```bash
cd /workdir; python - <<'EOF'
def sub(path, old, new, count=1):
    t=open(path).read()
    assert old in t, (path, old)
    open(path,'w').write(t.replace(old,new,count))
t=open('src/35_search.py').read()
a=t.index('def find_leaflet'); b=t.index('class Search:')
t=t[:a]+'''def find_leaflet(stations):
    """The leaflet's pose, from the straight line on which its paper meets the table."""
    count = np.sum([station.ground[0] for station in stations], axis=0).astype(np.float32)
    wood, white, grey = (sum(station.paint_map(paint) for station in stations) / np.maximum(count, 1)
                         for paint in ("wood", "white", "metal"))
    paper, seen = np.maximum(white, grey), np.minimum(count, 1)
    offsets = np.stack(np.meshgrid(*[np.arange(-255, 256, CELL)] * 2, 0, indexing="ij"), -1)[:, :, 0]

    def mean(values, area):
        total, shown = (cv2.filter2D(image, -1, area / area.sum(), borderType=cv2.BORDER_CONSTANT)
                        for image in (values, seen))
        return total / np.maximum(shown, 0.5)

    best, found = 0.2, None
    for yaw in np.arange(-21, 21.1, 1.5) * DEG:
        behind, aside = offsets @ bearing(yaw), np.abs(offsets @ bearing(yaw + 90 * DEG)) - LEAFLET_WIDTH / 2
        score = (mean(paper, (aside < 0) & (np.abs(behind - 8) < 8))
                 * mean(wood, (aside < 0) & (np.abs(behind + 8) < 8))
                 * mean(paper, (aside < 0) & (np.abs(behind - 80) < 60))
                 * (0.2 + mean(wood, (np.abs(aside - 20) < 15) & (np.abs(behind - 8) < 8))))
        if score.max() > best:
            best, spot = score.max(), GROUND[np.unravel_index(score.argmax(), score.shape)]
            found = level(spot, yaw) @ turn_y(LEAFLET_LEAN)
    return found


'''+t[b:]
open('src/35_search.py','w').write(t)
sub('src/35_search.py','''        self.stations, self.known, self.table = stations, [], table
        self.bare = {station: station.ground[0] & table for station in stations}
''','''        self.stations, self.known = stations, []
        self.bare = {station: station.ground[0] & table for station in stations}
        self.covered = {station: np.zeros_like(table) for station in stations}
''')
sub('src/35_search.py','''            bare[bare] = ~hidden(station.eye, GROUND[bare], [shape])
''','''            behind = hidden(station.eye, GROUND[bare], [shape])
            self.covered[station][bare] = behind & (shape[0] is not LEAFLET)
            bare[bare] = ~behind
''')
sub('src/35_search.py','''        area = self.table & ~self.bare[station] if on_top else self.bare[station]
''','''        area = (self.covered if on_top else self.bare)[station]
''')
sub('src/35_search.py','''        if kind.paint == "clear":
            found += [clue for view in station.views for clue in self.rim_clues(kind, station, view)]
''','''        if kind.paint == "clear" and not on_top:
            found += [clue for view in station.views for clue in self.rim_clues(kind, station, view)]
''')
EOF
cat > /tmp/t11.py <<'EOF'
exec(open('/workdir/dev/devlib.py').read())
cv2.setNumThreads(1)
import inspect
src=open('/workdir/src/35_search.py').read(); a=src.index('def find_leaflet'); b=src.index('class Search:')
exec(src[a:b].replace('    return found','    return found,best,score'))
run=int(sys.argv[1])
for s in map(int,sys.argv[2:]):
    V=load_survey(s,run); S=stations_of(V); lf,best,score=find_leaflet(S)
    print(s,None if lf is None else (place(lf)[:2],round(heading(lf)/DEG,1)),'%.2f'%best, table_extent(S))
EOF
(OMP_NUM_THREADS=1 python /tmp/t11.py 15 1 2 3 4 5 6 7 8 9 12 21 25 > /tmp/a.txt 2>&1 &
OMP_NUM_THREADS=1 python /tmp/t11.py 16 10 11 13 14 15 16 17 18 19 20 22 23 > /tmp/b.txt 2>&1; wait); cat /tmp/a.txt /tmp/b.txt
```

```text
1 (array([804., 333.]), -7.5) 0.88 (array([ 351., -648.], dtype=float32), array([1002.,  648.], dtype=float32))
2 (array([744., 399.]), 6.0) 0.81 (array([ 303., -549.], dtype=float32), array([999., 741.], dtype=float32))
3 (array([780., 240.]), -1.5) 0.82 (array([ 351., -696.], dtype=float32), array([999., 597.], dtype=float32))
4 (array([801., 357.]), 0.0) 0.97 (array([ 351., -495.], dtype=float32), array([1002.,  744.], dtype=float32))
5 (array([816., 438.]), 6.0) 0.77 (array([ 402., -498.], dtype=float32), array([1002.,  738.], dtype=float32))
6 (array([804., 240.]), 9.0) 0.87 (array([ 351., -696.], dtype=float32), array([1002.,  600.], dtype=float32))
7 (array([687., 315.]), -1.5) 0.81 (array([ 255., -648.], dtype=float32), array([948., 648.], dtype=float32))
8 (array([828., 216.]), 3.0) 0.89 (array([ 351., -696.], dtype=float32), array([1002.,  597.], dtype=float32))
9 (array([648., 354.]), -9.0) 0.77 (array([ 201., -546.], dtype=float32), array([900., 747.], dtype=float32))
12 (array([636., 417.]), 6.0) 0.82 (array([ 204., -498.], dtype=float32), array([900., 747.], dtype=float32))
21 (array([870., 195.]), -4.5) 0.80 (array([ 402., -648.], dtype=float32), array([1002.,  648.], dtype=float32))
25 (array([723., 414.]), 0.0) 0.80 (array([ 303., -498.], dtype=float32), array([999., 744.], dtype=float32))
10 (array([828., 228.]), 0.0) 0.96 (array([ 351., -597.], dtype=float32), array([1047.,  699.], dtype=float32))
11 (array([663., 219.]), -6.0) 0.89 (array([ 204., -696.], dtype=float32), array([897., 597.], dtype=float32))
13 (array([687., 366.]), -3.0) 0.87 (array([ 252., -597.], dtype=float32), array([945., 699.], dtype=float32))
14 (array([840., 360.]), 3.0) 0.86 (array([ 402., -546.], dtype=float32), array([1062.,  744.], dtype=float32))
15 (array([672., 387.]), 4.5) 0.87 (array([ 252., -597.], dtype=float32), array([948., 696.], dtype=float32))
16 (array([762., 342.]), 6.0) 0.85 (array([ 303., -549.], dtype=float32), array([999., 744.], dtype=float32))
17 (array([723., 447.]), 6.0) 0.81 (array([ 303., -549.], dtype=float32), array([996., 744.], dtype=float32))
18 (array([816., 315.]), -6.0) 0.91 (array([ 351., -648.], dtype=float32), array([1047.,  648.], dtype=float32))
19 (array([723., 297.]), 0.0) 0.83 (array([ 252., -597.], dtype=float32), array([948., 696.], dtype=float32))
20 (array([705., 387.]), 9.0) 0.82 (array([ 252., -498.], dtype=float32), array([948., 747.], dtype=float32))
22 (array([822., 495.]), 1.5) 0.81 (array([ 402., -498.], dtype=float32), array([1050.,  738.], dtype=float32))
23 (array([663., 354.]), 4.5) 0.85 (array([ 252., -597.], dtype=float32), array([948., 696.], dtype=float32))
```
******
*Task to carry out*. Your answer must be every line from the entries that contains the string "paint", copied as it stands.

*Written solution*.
    wood, white, grey = (sum(station.paint_map(paint) for station in stations) / np.maximum(count, 1)
                         for paint in ("wood", "white", "metal"))
sub('src/35_search.py','''        if kind.paint == "clear":
''','''        if kind.paint == "clear" and not on_top:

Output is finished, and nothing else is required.